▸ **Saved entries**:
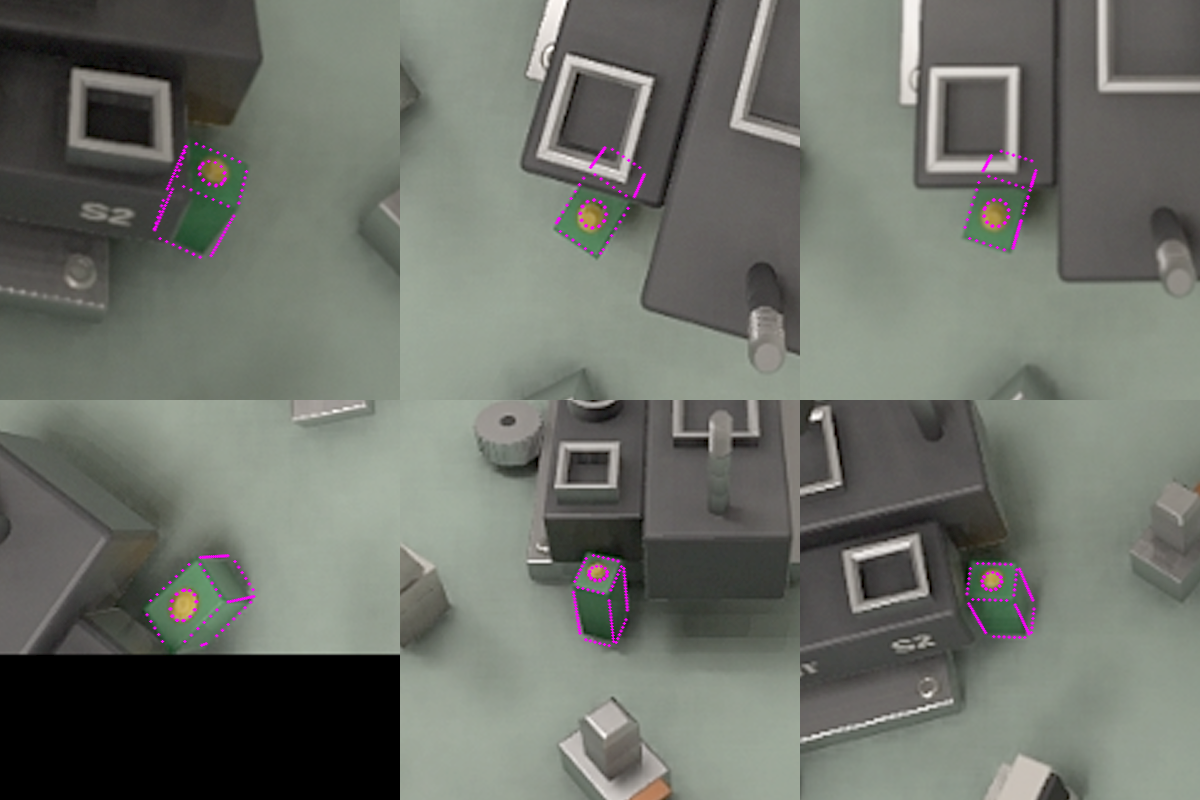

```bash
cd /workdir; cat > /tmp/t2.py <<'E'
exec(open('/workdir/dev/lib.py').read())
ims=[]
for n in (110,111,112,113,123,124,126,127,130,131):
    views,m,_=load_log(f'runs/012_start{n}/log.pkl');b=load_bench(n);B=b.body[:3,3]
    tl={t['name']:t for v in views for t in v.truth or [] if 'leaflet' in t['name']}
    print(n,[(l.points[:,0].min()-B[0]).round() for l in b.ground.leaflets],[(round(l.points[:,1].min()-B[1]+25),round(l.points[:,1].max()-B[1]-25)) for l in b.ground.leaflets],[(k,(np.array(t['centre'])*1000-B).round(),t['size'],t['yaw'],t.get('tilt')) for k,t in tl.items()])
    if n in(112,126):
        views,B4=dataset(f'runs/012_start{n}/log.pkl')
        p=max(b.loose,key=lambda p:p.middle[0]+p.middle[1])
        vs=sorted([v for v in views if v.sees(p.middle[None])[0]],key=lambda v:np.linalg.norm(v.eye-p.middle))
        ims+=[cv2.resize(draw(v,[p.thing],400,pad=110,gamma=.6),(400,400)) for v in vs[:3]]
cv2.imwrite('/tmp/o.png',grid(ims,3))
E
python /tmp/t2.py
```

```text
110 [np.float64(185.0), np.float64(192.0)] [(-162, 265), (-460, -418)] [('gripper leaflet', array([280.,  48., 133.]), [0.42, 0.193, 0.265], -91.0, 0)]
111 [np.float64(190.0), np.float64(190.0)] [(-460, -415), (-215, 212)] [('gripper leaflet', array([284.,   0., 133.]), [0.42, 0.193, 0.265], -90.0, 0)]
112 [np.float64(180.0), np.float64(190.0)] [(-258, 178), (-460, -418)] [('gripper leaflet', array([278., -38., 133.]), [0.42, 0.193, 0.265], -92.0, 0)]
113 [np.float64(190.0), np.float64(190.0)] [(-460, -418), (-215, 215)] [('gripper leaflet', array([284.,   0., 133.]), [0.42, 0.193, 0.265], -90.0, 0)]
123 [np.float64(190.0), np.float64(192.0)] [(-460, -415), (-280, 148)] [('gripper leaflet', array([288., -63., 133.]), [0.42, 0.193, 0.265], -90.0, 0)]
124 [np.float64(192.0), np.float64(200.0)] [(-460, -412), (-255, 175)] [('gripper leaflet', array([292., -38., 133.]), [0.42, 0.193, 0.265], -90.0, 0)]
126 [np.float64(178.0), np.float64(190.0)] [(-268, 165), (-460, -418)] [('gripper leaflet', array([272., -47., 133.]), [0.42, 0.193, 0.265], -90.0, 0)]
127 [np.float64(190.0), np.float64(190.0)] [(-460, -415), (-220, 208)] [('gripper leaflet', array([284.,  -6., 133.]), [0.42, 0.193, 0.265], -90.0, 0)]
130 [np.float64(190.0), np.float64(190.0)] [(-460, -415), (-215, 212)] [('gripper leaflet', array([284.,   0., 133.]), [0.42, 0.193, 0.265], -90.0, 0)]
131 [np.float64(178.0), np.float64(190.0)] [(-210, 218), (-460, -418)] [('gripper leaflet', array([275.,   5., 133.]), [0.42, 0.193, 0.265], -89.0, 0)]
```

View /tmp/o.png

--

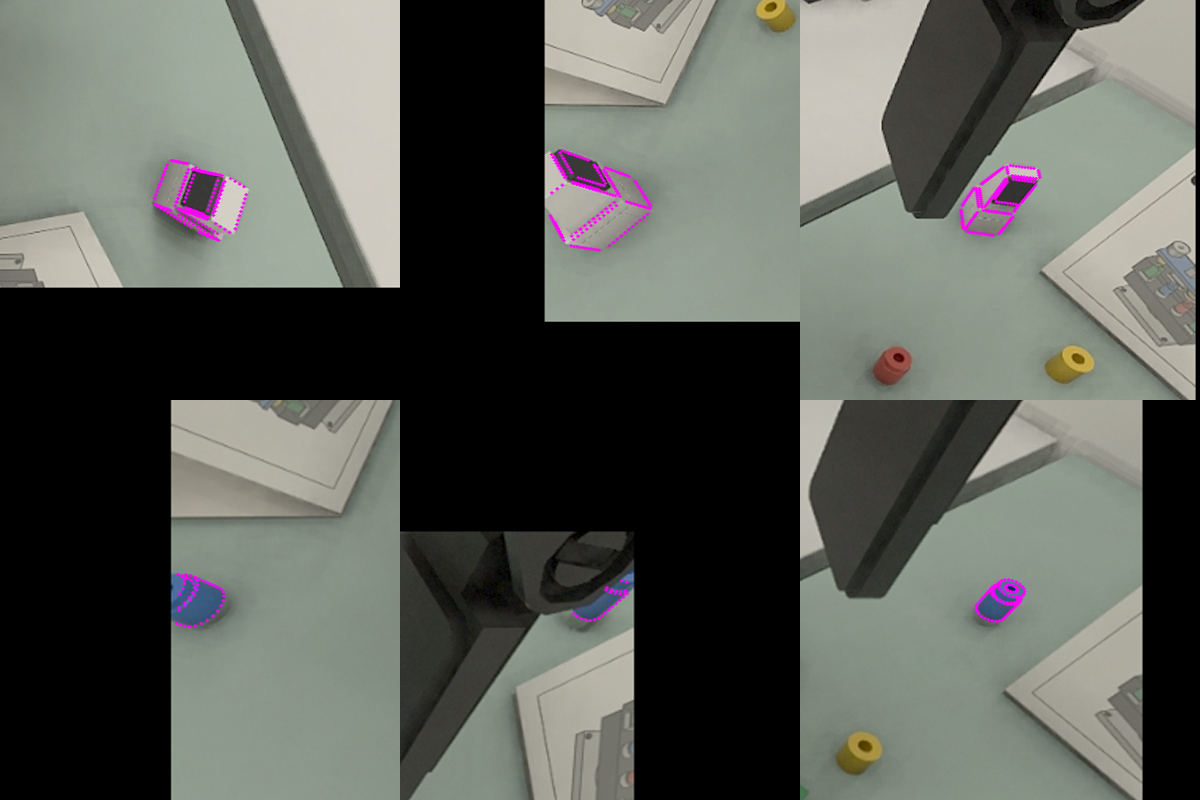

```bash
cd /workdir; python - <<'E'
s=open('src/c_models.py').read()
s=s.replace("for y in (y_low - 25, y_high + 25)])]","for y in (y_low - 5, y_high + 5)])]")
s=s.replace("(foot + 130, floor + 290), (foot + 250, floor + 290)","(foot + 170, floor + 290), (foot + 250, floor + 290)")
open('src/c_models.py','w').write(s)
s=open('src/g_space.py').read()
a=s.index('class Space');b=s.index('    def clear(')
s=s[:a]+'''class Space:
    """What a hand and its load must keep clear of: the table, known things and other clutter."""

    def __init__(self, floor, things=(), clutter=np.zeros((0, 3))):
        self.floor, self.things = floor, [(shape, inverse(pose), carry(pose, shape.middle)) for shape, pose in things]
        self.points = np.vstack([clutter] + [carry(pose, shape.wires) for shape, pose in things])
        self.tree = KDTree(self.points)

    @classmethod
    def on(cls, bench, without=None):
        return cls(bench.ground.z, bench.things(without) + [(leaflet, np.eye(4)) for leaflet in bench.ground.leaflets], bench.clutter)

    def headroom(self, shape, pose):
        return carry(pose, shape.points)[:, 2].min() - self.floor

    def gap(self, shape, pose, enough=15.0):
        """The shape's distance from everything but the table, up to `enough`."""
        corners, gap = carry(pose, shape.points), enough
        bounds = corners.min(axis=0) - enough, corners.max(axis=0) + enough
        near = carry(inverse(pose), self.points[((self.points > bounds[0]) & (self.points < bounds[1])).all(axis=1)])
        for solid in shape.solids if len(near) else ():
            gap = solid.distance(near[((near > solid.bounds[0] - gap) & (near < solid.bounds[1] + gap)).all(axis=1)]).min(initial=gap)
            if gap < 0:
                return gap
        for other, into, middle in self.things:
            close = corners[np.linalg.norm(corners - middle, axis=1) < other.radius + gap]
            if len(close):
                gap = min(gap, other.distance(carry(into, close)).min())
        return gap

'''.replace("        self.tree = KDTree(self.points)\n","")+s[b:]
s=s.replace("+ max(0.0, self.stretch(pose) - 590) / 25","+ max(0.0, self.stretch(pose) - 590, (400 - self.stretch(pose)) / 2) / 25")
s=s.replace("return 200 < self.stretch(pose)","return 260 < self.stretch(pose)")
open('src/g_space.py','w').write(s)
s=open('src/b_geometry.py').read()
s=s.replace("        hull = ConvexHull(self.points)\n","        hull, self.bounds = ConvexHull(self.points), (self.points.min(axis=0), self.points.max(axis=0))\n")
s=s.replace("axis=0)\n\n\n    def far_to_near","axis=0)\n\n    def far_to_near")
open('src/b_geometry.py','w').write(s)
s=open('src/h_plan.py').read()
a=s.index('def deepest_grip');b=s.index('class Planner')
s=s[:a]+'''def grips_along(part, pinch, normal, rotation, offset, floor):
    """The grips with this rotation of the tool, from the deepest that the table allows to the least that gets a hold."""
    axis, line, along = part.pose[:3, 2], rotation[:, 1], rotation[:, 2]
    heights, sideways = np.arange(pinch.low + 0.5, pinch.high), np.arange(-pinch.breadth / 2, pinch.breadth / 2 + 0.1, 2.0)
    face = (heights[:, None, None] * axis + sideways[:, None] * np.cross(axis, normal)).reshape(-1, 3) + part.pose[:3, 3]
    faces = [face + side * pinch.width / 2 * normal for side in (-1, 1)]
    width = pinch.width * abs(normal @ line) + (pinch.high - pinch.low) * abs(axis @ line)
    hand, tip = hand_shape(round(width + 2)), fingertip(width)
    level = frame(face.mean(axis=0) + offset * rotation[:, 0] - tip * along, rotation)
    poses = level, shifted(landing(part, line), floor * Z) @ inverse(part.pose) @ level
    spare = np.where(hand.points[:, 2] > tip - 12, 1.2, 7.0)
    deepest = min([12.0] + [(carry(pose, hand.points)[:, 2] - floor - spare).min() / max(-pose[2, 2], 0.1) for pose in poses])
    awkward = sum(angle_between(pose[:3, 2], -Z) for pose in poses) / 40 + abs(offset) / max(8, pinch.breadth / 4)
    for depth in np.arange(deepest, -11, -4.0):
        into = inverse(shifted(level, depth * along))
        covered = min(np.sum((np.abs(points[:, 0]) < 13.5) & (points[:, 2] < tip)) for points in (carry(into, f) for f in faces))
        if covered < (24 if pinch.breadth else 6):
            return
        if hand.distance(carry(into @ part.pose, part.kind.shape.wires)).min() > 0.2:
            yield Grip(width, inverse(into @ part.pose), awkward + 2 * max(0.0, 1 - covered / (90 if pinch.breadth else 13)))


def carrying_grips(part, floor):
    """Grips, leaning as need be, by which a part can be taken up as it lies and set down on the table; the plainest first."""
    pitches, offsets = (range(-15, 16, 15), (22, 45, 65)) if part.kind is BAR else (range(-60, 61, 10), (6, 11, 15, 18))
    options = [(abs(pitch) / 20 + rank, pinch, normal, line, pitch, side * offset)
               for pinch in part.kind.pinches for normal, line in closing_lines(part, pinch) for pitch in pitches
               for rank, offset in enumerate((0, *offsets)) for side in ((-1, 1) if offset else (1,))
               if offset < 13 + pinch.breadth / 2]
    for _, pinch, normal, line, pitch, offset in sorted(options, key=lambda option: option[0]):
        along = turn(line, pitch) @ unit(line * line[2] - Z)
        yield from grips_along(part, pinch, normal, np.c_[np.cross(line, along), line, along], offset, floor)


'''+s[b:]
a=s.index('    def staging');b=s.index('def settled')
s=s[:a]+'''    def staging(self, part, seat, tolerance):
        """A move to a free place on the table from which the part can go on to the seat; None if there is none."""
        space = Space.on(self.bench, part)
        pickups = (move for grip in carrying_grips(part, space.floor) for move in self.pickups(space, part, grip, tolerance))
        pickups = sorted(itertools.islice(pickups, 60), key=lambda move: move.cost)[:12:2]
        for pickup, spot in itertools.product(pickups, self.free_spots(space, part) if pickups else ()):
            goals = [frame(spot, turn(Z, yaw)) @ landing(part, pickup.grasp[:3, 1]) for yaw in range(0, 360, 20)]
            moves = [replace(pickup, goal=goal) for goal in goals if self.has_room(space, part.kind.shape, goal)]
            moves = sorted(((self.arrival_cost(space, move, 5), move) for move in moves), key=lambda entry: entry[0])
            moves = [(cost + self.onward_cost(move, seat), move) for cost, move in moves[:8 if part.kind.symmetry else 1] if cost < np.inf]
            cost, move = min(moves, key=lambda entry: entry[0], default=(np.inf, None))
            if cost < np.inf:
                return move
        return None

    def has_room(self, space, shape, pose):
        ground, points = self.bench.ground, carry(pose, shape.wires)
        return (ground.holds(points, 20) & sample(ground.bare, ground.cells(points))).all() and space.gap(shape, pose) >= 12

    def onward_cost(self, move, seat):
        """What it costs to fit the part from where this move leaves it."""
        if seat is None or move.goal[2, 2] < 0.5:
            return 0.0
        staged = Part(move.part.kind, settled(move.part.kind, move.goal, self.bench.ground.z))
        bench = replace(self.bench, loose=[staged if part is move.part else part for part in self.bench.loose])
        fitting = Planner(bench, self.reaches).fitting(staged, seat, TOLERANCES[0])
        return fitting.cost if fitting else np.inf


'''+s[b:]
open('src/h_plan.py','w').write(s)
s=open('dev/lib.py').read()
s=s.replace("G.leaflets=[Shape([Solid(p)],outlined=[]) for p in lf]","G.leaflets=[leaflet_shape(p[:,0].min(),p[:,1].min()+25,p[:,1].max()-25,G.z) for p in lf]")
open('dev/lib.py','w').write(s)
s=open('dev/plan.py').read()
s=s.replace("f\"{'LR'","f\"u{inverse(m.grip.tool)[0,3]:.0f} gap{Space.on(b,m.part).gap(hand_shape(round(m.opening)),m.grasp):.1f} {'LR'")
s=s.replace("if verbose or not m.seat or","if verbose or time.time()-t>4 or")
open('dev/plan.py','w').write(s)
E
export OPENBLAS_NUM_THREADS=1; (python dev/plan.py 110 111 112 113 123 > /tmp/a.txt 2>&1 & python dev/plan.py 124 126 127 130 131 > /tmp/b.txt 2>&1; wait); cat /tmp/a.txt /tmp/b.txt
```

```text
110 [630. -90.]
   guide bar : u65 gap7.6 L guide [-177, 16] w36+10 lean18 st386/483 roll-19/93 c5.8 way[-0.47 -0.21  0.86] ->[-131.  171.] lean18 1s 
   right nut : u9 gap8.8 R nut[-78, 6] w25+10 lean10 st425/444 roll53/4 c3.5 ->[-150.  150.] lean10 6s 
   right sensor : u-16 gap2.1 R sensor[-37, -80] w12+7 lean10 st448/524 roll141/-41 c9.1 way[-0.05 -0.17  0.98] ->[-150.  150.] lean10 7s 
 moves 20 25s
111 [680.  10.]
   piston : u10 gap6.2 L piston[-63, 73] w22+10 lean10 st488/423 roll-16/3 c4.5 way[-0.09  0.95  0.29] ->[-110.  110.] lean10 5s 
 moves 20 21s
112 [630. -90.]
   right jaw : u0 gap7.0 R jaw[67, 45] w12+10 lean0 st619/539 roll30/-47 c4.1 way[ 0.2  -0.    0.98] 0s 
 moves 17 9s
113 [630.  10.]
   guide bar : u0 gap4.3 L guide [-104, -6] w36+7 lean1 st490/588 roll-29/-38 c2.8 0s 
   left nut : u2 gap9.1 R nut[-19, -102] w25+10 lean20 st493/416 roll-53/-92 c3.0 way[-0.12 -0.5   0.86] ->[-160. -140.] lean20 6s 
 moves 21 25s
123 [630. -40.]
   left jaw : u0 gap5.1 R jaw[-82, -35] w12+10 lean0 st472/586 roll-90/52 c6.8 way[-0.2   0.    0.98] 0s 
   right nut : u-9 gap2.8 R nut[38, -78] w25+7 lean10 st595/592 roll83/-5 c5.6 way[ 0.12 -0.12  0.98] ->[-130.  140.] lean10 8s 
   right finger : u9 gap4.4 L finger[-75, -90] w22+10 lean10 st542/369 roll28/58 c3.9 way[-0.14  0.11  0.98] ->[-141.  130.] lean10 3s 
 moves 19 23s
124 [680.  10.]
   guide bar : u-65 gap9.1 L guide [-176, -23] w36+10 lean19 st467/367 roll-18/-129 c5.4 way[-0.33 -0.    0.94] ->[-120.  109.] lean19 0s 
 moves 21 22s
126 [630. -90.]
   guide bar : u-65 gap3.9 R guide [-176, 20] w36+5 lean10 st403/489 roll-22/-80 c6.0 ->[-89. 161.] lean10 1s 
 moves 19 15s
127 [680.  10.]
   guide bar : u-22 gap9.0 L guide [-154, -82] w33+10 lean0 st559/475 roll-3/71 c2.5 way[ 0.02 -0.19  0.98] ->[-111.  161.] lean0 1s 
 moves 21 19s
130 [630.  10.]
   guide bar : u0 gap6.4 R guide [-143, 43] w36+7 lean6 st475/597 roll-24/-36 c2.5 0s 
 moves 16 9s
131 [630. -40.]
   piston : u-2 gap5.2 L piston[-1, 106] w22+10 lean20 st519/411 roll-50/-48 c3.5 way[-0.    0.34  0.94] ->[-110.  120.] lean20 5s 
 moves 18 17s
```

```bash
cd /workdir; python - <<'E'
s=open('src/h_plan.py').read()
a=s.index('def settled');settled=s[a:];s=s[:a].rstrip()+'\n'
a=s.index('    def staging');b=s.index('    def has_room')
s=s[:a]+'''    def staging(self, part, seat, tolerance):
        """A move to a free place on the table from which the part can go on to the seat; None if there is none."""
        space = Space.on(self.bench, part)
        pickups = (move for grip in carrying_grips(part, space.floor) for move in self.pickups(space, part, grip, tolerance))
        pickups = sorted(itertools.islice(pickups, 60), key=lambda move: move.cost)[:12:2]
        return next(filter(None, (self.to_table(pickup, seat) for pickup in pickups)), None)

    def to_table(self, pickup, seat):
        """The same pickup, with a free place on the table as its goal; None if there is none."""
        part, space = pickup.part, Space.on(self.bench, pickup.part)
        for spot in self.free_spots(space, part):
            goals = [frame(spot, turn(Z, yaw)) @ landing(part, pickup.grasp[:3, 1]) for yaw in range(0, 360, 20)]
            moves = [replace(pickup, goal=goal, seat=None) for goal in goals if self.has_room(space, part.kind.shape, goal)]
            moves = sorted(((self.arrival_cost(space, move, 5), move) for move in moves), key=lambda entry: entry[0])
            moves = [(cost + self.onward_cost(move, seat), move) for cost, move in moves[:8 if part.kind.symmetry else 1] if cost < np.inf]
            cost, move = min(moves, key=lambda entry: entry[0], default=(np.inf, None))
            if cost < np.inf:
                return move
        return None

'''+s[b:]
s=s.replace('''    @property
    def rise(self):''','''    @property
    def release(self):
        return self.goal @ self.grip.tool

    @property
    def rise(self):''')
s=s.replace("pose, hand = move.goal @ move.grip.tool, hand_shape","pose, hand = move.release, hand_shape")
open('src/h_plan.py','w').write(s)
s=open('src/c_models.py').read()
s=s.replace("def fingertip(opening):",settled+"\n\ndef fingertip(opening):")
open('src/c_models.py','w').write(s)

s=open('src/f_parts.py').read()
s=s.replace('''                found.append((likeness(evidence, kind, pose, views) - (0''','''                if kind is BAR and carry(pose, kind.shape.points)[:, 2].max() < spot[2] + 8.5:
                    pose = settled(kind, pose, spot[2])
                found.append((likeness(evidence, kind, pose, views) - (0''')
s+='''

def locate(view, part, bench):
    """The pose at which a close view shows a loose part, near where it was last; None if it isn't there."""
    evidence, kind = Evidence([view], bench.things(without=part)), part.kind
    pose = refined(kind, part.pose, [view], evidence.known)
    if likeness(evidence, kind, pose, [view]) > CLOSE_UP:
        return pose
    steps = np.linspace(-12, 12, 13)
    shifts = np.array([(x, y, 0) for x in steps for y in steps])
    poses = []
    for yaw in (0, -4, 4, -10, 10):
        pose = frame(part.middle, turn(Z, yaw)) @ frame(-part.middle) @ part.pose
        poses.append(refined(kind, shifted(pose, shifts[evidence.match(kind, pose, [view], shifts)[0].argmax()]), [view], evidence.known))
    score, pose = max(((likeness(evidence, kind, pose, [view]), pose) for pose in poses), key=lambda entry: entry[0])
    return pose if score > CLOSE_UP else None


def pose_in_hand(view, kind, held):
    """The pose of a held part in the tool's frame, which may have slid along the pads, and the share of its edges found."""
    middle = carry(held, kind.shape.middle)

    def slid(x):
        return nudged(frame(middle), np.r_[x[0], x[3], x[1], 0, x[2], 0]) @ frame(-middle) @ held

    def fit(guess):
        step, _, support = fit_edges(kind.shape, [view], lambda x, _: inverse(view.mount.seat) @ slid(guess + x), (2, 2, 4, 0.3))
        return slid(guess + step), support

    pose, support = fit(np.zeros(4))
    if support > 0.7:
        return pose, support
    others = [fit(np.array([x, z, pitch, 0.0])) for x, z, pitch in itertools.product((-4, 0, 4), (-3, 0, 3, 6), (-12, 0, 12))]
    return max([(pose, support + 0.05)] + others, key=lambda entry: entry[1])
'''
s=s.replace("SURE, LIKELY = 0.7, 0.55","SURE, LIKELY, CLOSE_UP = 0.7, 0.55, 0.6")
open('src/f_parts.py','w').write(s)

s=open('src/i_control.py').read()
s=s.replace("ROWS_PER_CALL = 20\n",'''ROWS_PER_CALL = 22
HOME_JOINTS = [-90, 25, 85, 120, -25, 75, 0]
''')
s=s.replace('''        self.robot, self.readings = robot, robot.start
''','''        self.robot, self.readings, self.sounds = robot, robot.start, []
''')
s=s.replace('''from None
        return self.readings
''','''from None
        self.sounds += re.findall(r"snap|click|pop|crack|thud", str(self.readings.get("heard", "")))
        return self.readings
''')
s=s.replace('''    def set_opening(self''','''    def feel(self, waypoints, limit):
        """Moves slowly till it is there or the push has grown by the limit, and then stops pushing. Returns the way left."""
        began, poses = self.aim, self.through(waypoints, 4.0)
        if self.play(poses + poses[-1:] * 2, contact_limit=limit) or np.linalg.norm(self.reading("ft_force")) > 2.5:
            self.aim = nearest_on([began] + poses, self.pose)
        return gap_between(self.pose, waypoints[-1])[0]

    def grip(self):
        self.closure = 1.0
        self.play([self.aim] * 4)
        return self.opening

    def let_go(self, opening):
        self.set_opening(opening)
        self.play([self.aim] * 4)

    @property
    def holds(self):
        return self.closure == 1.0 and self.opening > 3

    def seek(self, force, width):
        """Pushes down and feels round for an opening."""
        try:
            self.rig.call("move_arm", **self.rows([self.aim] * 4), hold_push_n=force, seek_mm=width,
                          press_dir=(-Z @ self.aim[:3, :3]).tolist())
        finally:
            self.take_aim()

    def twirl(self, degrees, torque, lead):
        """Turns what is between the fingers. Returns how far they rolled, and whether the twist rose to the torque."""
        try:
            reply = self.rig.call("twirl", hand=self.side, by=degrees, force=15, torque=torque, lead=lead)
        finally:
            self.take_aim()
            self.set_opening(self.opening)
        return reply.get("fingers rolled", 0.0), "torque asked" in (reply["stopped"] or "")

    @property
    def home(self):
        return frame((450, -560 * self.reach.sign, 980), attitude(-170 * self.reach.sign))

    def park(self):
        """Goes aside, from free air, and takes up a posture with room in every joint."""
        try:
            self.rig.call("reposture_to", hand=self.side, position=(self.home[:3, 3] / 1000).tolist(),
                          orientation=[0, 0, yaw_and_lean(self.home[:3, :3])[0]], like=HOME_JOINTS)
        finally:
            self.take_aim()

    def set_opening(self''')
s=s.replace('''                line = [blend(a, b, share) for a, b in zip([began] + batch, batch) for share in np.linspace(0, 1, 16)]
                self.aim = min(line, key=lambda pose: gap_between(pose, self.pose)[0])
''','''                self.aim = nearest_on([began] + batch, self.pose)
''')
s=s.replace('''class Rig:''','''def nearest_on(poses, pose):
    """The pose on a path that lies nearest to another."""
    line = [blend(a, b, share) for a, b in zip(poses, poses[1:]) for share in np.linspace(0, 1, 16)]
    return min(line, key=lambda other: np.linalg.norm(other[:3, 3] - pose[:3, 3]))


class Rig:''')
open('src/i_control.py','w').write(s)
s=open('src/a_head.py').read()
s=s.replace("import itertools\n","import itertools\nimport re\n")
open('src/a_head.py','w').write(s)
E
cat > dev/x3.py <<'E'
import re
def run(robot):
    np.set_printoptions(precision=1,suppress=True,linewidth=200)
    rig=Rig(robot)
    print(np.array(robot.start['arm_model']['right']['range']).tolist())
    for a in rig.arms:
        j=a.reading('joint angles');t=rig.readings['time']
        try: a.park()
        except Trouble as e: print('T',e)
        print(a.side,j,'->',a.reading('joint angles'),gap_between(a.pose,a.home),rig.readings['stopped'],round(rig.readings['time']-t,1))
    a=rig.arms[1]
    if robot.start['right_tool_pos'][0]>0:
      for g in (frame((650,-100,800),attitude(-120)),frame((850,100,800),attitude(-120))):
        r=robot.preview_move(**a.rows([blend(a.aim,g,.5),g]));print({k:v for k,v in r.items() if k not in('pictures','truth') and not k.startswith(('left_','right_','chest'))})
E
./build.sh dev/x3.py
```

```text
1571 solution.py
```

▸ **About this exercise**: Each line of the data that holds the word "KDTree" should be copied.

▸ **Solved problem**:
        self.tree = KDTree(self.points)
'''.replace("        self.tree = KDTree(self.points)\n","")+s[b:]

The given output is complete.